By the way, the end of Act One comes halfway through Purcell and Dryden’s Act Three; and that is after we have already heard music from Act Four. If this is the manner in which performers wish to treat Purcell’s music, they had much better leave it alone. And one heartily wishes that they had left undisturbed Purcell’s sublime music for the funeral of Queen Mary, abruptly introduced into the final scene and performed in a satirical manner which seems deliberately designed to shock. But then this seems to be on a par with a performance which totally fails to engage with the spirit of the age. The downbeat ending also, with the death of Arthur, is hardly in accord with the express intentions of either Purcell or Dryden. Authenticity seems to be at a low premium here.
The production itself, which was clearly expensive, seems to have attracted perhaps predictably laudatory notices from some German critics. Mark Berry for the Seen and Heard pages of this site was decidedly less impressed, with comments such as “That combination of something not nearly so clever as it thinks it is with mere silliness certainly haunted a good deal of what we saw,” and musically that “the relative intimacy of Purcell’s writing here – compare it with, say, The Fairy Queen – was often lost, without sign of any true rethinking in modern terms.” Just so. It might just work as a novelty turn in the theatre; for home consumption, and presumably for repetition, it is a total non-starter.

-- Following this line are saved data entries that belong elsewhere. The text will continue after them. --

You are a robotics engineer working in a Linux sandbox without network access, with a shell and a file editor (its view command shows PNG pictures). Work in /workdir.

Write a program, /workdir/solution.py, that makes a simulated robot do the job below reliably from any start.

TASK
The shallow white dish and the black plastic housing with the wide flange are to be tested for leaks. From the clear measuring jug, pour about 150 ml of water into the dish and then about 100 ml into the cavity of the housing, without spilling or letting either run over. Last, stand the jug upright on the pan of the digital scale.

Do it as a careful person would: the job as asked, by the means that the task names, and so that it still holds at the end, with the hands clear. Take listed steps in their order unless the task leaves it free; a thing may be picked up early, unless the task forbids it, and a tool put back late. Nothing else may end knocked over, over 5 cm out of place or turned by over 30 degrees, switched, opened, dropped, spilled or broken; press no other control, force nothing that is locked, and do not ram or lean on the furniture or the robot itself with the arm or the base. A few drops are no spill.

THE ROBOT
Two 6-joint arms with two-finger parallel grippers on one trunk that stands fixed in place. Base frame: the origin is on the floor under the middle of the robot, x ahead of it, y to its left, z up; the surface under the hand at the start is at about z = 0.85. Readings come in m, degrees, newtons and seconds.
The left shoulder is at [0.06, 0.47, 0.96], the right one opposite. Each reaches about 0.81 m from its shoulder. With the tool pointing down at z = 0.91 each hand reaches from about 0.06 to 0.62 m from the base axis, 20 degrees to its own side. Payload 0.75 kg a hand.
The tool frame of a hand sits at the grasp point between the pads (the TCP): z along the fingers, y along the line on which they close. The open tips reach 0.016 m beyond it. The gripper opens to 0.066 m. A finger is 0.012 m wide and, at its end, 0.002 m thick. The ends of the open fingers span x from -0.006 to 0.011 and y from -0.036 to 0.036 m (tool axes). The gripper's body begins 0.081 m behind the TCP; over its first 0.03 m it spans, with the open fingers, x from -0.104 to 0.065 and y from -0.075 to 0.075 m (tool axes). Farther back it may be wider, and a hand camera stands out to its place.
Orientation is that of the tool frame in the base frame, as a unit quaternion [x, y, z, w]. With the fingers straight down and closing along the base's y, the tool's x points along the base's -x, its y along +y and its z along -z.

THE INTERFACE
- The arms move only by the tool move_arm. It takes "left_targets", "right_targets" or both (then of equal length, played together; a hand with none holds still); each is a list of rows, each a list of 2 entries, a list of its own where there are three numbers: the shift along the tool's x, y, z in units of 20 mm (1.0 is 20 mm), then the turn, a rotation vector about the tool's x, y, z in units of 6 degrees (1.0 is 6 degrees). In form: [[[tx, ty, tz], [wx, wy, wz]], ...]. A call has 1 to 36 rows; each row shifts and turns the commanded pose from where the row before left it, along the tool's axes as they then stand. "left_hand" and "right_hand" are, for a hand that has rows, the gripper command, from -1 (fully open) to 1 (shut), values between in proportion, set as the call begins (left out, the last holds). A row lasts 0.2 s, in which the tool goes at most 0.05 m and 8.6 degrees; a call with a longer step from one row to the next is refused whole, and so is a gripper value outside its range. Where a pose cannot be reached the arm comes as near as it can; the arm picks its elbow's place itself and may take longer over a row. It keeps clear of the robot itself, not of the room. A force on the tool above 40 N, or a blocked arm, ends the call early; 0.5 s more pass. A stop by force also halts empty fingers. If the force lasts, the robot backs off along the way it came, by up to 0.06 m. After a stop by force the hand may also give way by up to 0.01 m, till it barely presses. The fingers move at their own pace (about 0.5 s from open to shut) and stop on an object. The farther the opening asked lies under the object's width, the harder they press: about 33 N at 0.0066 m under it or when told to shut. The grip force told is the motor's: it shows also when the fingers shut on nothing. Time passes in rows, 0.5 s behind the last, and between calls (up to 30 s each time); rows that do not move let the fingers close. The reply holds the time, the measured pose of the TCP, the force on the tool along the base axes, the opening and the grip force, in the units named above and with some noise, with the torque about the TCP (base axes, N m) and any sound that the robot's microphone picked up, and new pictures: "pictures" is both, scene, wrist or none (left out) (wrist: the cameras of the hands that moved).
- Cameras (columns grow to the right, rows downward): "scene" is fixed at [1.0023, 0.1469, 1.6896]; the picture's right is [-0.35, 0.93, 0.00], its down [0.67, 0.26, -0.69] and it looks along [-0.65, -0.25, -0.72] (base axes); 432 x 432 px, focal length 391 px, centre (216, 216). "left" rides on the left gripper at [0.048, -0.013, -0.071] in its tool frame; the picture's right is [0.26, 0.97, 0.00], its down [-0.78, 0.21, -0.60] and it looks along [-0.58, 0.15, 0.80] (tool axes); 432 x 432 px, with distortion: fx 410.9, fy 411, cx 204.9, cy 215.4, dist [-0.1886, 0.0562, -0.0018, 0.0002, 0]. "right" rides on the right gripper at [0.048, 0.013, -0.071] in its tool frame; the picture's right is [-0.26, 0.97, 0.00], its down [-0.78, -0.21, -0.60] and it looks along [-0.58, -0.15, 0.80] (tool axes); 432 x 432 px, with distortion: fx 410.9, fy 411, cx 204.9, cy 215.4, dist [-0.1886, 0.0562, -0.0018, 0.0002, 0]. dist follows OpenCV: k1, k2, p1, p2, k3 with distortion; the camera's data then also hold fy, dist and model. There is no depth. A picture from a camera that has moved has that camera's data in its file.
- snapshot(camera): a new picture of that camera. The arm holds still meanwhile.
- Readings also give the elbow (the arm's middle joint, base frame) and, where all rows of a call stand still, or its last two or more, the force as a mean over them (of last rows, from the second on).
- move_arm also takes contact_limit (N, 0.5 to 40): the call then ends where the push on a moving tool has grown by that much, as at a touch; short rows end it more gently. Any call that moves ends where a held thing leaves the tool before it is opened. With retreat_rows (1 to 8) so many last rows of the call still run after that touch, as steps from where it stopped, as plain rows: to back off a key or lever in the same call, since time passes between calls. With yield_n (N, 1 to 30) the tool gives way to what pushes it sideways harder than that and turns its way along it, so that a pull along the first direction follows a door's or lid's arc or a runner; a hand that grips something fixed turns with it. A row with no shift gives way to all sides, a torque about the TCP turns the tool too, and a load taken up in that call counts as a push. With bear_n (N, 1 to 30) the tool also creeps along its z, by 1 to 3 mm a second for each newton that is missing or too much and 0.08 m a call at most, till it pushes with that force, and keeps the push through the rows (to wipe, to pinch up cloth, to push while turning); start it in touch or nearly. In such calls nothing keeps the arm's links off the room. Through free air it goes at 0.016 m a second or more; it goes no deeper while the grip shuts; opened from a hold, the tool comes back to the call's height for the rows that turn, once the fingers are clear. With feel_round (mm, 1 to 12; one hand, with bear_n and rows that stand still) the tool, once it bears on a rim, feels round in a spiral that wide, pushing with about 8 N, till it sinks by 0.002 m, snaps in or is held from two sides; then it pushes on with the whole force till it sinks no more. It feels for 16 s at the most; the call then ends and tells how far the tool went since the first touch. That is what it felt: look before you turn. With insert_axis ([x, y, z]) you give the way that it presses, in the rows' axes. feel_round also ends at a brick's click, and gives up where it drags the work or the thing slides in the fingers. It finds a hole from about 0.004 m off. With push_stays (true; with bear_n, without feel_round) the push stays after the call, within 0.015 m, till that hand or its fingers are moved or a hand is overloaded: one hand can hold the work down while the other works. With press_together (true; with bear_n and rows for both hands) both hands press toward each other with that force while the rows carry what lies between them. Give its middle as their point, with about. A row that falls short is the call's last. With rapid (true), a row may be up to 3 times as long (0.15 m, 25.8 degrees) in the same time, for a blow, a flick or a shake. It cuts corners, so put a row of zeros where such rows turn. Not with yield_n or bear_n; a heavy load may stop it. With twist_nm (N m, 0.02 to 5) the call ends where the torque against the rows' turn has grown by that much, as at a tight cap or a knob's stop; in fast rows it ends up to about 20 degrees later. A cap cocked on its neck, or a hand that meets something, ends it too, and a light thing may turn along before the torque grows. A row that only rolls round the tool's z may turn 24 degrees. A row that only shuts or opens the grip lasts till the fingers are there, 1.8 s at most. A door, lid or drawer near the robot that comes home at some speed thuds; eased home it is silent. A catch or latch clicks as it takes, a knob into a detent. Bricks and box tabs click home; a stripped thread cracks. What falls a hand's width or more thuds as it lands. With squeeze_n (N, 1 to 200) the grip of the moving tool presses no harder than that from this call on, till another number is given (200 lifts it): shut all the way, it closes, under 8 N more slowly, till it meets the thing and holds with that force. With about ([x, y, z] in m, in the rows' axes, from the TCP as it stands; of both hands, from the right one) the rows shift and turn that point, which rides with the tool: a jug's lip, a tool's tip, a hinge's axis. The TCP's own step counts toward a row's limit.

In the booklet Jacobs describes Purcell’s score as “a far more dramatic piece than The Fairy Queen.” Not here it isn’t. This travesty does it no favours whatsoever, and I cannot imagine anyone except the most hardened fan of novelty for its own sake sitting through it with any degree of pleasure. The audience, who only vouchsafe desultory applause at the end of Act One, suddenly erupt into audible cheers during the final curtain calls, which conspicuously highlight the contribution of the actors at the expense of the singers; but the picture we see of the audience shows sedate and dutiful applause only.